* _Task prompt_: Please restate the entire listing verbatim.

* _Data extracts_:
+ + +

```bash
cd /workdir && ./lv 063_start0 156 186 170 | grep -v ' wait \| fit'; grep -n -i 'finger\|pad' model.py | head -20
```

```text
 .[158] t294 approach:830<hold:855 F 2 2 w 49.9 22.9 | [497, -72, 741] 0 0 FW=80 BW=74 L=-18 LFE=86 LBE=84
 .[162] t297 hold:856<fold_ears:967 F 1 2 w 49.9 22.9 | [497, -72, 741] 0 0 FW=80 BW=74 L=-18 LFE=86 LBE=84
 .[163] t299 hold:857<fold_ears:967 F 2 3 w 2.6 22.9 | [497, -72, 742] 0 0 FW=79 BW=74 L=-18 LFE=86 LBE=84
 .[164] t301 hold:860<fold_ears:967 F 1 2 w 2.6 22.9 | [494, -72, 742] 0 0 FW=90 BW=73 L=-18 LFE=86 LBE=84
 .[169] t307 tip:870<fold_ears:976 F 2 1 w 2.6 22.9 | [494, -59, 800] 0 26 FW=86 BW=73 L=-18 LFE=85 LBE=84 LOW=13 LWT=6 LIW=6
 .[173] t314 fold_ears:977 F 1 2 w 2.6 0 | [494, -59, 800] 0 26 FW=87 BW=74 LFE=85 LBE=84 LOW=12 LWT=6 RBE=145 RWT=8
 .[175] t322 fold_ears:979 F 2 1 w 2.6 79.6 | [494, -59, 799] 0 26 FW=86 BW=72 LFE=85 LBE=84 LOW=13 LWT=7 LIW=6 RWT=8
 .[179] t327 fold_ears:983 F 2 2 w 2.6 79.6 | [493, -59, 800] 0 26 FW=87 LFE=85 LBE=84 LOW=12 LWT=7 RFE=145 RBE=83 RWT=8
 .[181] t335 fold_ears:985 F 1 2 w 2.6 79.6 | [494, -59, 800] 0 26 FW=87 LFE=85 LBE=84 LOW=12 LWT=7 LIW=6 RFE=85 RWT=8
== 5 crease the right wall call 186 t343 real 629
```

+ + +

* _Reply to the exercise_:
```bash
cd /workdir && ./lv 063_start0 156 186 170 | grep -v ' wait \| fit'; grep -n -i 'finger\|pad' model.py | head -20
```

```text
 .[158] t294 approach:830<hold:855 F 2 2 w 49.9 22.9 | [497, -72, 741] 0 0 FW=80 BW=74 L=-18 LFE=86 LBE=84
 .[162] t297 hold:856<fold_ears:967 F 1 2 w 49.9 22.9 | [497, -72, 741] 0 0 FW=80 BW=74 L=-18 LFE=86 LBE=84
 .[163] t299 hold:857<fold_ears:967 F 2 3 w 2.6 22.9 | [497, -72, 742] 0 0 FW=79 BW=74 L=-18 LFE=86 LBE=84
 .[164] t301 hold:860<fold_ears:967 F 1 2 w 2.6 22.9 | [494, -72, 742] 0 0 FW=90 BW=73 L=-18 LFE=86 LBE=84
 .[169] t307 tip:870<fold_ears:976 F 2 1 w 2.6 22.9 | [494, -59, 800] 0 26 FW=86 BW=73 L=-18 LFE=85 LBE=84 LOW=13 LWT=6 LIW=6
 .[173] t314 fold_ears:977 F 1 2 w 2.6 0 | [494, -59, 800] 0 26 FW=87 BW=74 LFE=85 LBE=84 LOW=12 LWT=6 RBE=145 RWT=8
 .[175] t322 fold_ears:979 F 2 1 w 2.6 79.6 | [494, -59, 799] 0 26 FW=86 BW=72 LFE=85 LBE=84 LOW=13 LWT=7 LIW=6 RWT=8
 .[179] t327 fold_ears:983 F 2 2 w 2.6 79.6 | [493, -59, 800] 0 26 FW=87 LFE=85 LBE=84 LOW=12 LWT=7 RFE=145 RBE=83 RWT=8
 .[181] t335 fold_ears:985 F 1 2 w 2.6 79.6 | [494, -59, 800] 0 26 FW=87 LFE=85 LBE=84 LOW=12 LWT=7 LIW=6 RFE=85 RWT=8
== 5 crease the right wall call 186 t343 real 629
```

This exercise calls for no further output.